A advogada Letícia Vella, do Coletivo Feminista Sexualidade e Saúde, avalia que, se a mentalidade do país fosse outra, o acesso seria mais fácil até para quem tem, atualmente, direito a fazer um aborto. “As barreiras são inúmeras”, observa.

Ela citou, entre essas barreiras:

  • poucos serviços que oferecem consultas para que se chegue à possibilidade de realização do procedimento;
  • objeção de consciência por parte dos profissionais; 
  • limite de idade gestacional; autorização judicial, quando não é necessária e desconfiança na palavra das mulheres;
  • tentativas de verificar a compatibilidade da idade gestacional com a época da violência (estupro) e a desconsideração de doenças crônicas.

Relato

A designer Ísis* tinha 39 anos e saía há um mês com seu companheiro, apesar de o conhecer há anos, quando descobriu a gravidez indesejada. O relacionamento era tão recente quanto o emprego que conseguira. Pela lei em vigor no Brasil, Ísis não poderia realizar um aborto. Ela chegou a tomar a pílula do dia seguinte para evitar a gravidez, mas não funcionou.

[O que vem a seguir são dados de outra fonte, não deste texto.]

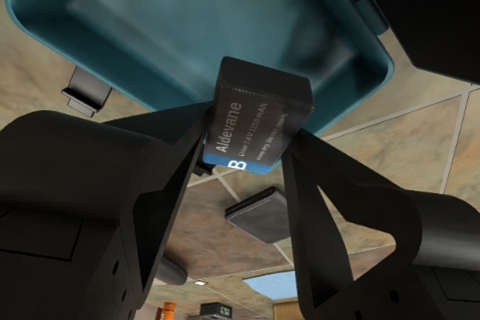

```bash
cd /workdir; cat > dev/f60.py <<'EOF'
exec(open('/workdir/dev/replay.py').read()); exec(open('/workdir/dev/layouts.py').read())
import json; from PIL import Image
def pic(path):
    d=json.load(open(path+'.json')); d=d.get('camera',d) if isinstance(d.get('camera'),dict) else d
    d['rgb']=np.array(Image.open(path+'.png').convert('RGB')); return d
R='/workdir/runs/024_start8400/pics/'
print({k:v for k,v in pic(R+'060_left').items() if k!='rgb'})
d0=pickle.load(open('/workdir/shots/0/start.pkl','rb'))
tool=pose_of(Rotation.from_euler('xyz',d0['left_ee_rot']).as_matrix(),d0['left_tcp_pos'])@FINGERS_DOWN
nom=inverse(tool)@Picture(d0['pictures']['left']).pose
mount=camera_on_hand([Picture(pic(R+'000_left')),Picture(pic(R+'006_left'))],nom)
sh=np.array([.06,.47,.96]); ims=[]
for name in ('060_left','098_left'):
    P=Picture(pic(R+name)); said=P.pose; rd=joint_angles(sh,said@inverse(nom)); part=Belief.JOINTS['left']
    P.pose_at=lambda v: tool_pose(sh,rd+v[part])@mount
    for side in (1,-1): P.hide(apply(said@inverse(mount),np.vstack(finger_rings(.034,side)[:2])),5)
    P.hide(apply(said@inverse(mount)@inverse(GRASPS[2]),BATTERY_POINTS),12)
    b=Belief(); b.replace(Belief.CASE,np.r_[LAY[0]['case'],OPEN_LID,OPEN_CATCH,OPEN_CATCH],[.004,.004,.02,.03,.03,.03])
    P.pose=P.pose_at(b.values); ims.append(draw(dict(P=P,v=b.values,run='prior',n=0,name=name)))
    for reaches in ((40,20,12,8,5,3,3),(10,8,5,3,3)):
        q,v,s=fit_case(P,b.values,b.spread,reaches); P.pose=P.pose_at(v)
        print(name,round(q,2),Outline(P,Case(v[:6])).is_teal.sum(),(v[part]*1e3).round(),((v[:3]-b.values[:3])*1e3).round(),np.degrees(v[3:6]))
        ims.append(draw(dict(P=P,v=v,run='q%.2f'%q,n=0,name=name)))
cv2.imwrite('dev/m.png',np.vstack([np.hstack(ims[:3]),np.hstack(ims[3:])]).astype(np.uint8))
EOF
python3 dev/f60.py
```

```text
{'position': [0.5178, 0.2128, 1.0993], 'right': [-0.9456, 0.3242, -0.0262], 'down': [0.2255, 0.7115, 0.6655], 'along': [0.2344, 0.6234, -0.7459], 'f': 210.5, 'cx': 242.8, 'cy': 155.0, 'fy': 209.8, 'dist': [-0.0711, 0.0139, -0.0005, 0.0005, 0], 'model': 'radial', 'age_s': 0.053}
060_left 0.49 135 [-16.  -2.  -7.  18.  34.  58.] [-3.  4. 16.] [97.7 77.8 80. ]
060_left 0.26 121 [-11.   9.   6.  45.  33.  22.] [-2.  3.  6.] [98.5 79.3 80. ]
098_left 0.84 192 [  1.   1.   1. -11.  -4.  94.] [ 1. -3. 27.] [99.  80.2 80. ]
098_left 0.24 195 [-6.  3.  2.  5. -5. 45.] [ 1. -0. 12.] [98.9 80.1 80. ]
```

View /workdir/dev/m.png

A ajuda chegou por meio de pessoas de sua confiança, em sua maioria mulheres que indicaram contatos para a compra de substâncias abortivas. Ísis também consultou um médico para saber como deveria tomar o medicamento, que adquiriu com dinheiro guardado na poupança, e para conhecer os riscos. Ela contou com o apoio do companheiro, que teve receio de que ela morresse ou ficasse com sequelas após o procedimento.

“Também conheço uma moça que, mesmo tendo dinheiro, quase não conseguiu abortar. Ela estava grávida de gêmeos. Só soube quando foi verificar no exame transvaginal”, conta Ísis, acrescentando que o aborto de um dos fetos não foi feito com sucesso e que ela precisou recorrer a doses de mifepristona, que obteve por meio de um coletivo feminista.

“Eu não estava preocupada em morrer, estava preocupada em parir sem ter planejado. Eu tinha pouquíssimo tempo no emprego. Imagina a confusão”, afirma.